Cornerstone Solutions, a Raleigh-based polling firm, found that Lassiter leads Democrat Anthony Foxx, 42 percent to 26 percent, with 32 percent undecided. The findings are based on an automated phone survey of 401 Charlotteans.

A poll for Foxx, meanwhile, shows the race a dead heat.

Rule number 1: Be wary of polls done by a campaign for their candidate. Rule number 2: Be wary of all political polls, especially without several to go by and compare.

Cornerstone is a Republican consulting firm that also does polling. "We have no horse in this race," says partner Chris Sinclair of Raleigh.

Foxx campaign manager Bruce Clark questions Cornerstone's methodology. For example, while 34 percent of Charlotte voters are black, less than 14 percent of those in the Cornerstone survey identified themselves as African American. Almost 12 percent refused to disclose their race. Black voters are more likely to vote Democratic.

"Our poll," says Clark, "more accurately represents the breakdown of voters in the city."

Sinclair stands by his sample. He says part of the discrepancy could lie with those who refused to answer the race question. And he says his statisticians weighted the results based on the number of registered voters.

"We weighted it appropriately and feel good about the outcomes," he says.

One advantage of sites like realclearpolitics.com is that they present a number of polls on the same race over time, showing patterns.

MAYORAL FORUM TUESDAY

Foxx and Lassiter will talk about their views of uotown Tuesday night at the Third Ward neighborhood meeting at the Gateway YMCA, 900 W. Trade St. It starts at 7 p.m.

Thursday, June 18, 2009

Foxx, Lassiter put styles on display at JCSU

Adding police? Moving a bookstore? Those were among the ideas that Charlotte mayoral candidates Anthony Foxx and John Lassiter outlined this morning to help overcome Charlotte's economic barriers.

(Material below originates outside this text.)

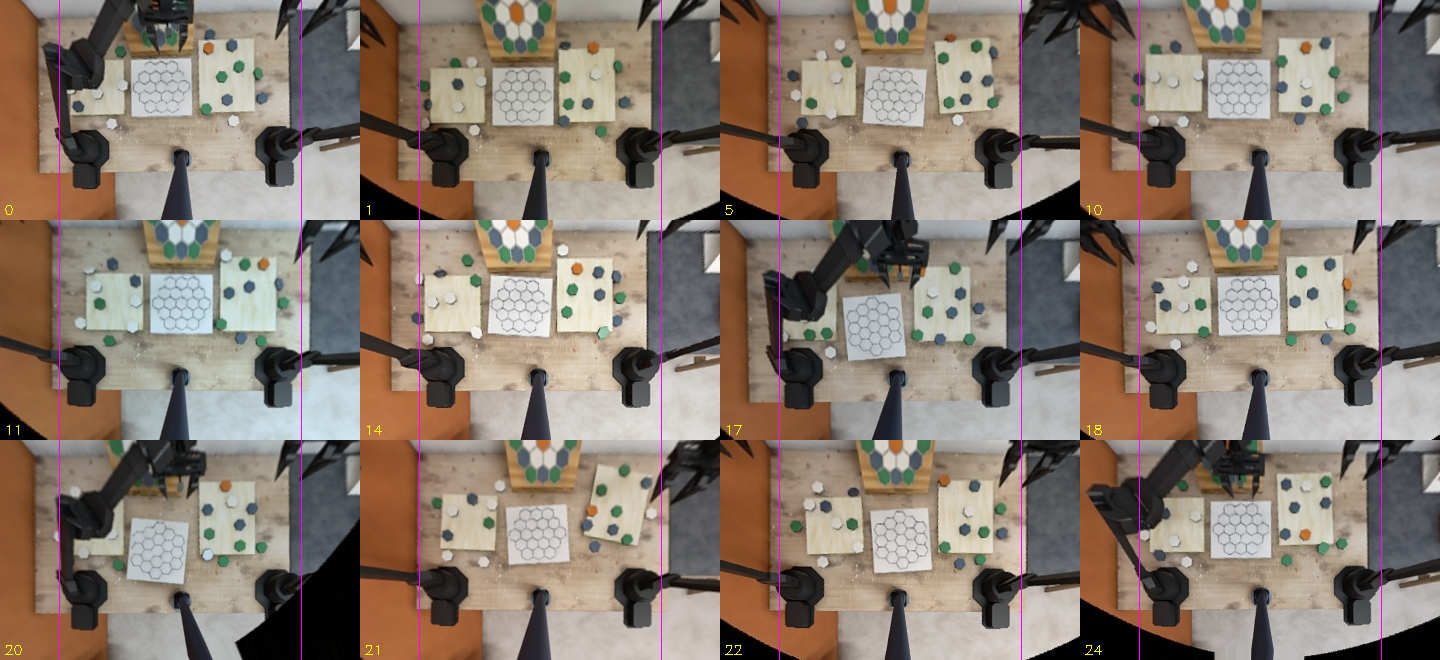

The two spoke at a breakfast for the Charlotte Chamber's Inter City Visit at Johnson C. Smith University.

Foxx, a Democrat, talked about the importance of reducing crime in areas such as the Beatties Ford Road corridor, and touted a new police substation in the area to do just that. He also wants to streamline zoning and other regulations to make it easier for low-income areas to develop.

Lassiter, a Republican, threw a challenge to their host, JCSU President Ron Carter. Move the campus bookstore outside the school's fences to create a link to the community that could also spur other development.

He said such moves, along with city-aided development along Trade Street west of I-77 would help break the "noose" formed by that interstate and I-277 around the center city.

The two added their own styles to the discussion.

Foxx got personal in underscoring the racial and economic gaps in Charlotte today. He showed slides of himself as a boy with his grandmother, growing up a couple miles from the campus. He also showed a picture of the late Joe Martin, who got to know Foxx at West Charlotte High and wrote a recommendation that helped him get into Davidson College.

"Where are the Anthony Foxx's and Joe Martin's coming together now?" he asked.

Lassiter outlined more specifics -- extension of the Gold Rush trolley to JCSU, for example -- and touted his own life experience as a member of the school board and city council.

He described how he's bridged community divides by supporting renovations of inner-city schools and reaching out to minority contractors. Charlotte, he said, has to "find a way to do the kinds of things that bridge our relationships and work together."